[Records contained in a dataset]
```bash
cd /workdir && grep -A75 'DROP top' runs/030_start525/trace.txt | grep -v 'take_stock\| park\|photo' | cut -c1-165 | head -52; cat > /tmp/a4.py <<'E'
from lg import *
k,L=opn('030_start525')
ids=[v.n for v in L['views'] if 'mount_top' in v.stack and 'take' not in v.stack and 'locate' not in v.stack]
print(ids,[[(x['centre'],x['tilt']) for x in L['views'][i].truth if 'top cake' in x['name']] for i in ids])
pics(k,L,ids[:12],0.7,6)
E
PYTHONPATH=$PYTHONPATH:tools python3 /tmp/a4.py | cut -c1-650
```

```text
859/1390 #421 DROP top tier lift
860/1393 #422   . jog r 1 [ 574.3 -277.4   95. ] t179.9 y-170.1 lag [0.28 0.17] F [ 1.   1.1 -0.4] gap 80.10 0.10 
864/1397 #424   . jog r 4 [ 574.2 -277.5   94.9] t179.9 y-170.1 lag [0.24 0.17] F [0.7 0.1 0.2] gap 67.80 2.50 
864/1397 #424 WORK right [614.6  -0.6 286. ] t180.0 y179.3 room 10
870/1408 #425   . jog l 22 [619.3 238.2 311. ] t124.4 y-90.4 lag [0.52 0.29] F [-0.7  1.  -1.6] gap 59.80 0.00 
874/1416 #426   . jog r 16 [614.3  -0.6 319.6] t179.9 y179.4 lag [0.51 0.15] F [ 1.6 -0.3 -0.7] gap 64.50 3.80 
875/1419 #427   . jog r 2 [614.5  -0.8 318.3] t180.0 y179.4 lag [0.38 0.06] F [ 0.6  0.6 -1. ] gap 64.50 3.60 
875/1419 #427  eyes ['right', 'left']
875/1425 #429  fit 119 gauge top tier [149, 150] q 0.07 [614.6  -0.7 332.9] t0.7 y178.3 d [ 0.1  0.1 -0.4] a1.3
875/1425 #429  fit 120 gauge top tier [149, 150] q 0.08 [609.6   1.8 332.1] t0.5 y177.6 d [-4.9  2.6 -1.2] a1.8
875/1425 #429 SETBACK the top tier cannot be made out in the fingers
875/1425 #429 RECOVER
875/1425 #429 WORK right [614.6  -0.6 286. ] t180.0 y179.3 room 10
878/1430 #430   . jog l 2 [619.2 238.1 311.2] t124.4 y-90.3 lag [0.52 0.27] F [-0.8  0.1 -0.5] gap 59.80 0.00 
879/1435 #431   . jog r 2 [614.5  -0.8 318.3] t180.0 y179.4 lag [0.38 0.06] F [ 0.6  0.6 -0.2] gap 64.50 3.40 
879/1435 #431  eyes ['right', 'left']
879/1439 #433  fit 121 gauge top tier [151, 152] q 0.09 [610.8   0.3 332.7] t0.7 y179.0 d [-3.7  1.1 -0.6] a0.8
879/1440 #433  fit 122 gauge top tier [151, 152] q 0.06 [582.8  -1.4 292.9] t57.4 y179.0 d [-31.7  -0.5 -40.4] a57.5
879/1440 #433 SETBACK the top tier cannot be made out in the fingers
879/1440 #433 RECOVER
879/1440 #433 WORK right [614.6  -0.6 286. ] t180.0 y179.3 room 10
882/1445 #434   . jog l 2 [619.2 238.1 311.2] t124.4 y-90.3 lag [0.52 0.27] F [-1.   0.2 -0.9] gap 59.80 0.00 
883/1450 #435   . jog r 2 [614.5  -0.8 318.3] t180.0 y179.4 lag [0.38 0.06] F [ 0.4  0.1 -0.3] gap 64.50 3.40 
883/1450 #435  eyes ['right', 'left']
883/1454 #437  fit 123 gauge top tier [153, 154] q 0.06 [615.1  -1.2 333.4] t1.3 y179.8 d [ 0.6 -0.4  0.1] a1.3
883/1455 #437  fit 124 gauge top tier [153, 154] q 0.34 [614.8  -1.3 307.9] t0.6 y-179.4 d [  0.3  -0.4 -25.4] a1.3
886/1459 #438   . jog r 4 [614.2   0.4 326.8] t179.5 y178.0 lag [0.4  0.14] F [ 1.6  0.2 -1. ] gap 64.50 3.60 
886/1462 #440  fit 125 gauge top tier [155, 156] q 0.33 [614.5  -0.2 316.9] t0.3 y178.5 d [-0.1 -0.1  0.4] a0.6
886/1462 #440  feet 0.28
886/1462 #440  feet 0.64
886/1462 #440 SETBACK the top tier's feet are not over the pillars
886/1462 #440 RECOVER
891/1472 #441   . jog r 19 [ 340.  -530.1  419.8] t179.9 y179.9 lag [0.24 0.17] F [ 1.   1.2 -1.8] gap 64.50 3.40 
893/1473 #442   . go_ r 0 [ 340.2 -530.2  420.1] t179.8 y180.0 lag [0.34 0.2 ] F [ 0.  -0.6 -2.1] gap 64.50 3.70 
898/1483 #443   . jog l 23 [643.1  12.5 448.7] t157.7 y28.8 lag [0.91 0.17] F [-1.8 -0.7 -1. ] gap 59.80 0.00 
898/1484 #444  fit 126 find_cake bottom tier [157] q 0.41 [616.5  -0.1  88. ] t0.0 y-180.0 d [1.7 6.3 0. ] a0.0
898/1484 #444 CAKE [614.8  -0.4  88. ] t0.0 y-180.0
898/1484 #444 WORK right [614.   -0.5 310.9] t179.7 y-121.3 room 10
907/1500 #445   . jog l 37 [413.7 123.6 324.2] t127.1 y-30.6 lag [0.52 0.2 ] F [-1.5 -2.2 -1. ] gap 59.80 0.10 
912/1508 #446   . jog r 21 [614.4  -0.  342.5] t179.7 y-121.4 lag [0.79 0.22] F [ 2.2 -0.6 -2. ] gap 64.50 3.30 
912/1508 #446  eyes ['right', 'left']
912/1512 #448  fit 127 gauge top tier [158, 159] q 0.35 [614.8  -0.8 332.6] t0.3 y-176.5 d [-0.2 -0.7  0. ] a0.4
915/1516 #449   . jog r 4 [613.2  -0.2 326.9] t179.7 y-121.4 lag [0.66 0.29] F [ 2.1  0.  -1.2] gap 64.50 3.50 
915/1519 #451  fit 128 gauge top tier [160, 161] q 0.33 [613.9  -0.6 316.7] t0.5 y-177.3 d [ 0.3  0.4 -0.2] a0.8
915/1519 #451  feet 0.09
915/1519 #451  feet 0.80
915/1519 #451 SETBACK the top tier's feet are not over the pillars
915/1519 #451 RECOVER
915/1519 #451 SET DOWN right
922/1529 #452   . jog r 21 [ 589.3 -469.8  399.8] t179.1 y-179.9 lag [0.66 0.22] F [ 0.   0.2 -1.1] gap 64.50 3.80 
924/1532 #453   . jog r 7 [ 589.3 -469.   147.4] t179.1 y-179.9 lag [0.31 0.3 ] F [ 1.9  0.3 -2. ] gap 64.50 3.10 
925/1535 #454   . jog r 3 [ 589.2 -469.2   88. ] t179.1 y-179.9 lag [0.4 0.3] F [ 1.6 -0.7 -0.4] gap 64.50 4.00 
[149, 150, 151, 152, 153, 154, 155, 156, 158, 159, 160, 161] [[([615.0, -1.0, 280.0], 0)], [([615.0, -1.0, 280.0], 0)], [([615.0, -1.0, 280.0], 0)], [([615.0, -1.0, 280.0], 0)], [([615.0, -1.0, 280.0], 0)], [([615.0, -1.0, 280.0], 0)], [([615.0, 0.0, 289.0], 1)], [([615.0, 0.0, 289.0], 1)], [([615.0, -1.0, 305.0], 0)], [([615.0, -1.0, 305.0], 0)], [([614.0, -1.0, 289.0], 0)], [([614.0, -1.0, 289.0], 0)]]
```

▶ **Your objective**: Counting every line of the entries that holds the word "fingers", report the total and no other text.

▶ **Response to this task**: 2